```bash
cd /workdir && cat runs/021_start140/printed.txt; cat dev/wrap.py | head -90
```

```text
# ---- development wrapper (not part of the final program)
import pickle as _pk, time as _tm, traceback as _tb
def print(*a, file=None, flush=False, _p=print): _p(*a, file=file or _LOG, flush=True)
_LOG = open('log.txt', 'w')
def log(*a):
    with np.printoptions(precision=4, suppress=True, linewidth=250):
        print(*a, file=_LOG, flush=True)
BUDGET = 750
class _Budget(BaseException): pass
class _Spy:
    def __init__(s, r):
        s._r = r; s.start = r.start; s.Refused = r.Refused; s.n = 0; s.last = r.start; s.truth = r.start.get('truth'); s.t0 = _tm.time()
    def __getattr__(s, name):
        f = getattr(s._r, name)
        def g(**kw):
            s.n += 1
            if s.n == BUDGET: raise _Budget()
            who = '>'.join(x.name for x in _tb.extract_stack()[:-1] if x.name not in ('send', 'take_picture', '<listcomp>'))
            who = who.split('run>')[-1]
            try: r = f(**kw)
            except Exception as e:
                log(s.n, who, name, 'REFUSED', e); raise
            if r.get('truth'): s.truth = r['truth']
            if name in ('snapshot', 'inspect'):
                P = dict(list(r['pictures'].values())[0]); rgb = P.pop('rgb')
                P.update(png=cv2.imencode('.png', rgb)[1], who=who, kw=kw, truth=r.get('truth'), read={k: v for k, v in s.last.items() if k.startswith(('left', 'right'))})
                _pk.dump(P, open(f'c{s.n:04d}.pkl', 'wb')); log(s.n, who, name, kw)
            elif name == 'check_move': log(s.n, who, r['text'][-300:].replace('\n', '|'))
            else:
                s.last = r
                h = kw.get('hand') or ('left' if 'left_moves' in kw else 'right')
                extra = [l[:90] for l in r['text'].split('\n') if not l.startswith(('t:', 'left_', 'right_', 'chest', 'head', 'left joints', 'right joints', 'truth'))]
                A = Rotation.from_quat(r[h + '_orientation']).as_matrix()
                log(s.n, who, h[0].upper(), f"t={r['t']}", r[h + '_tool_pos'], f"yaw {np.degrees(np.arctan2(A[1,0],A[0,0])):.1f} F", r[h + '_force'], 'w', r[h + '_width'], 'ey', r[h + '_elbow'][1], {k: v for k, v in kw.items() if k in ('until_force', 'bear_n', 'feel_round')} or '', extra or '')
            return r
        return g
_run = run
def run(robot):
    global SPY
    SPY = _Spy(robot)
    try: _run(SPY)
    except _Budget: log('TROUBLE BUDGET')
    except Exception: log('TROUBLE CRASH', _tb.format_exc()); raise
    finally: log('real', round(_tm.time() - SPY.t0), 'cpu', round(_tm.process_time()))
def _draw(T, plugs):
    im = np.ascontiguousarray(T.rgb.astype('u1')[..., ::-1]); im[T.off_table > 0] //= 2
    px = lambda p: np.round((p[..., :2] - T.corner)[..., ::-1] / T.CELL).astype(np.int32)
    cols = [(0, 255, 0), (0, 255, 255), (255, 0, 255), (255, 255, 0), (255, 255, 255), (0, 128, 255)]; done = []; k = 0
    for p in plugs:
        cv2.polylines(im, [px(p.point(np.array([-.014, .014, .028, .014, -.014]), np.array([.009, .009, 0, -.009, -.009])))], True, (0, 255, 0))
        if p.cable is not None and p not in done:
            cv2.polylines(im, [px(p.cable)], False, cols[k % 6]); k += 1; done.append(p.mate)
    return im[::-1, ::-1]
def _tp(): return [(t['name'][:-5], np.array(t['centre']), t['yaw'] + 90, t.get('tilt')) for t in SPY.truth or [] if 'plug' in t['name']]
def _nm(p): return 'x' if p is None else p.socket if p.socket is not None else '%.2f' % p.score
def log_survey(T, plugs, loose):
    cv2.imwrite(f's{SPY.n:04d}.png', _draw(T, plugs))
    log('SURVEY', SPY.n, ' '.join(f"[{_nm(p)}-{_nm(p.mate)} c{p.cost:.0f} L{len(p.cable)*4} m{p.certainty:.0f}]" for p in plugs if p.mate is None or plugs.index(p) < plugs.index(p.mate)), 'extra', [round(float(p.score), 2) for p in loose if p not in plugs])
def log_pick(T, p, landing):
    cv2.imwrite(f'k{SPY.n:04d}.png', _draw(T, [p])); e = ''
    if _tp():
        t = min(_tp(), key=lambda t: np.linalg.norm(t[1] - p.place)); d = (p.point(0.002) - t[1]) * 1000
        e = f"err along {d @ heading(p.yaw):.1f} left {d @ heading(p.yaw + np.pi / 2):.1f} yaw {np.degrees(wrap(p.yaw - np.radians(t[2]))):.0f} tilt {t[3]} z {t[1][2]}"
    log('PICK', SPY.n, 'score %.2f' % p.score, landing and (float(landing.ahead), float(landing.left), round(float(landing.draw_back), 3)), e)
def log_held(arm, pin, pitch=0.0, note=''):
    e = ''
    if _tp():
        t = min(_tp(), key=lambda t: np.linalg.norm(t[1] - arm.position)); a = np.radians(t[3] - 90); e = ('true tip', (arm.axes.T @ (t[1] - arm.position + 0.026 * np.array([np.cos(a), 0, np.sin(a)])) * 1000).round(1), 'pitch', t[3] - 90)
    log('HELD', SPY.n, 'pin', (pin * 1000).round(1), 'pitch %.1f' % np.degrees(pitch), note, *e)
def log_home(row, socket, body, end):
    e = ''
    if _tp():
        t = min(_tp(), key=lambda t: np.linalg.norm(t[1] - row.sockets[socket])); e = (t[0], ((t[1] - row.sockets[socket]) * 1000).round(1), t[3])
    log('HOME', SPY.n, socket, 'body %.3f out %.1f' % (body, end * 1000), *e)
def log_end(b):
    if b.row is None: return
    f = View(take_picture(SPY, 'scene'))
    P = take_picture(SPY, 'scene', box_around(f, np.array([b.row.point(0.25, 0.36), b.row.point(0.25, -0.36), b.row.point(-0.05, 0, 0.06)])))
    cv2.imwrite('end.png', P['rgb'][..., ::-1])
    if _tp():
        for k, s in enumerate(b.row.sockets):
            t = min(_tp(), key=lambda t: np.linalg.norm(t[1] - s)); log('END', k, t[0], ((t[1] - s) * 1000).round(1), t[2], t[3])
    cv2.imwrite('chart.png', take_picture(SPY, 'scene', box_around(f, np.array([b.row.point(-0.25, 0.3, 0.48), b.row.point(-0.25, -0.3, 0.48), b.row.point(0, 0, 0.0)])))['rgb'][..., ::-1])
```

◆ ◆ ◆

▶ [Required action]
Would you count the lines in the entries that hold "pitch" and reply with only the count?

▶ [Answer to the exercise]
3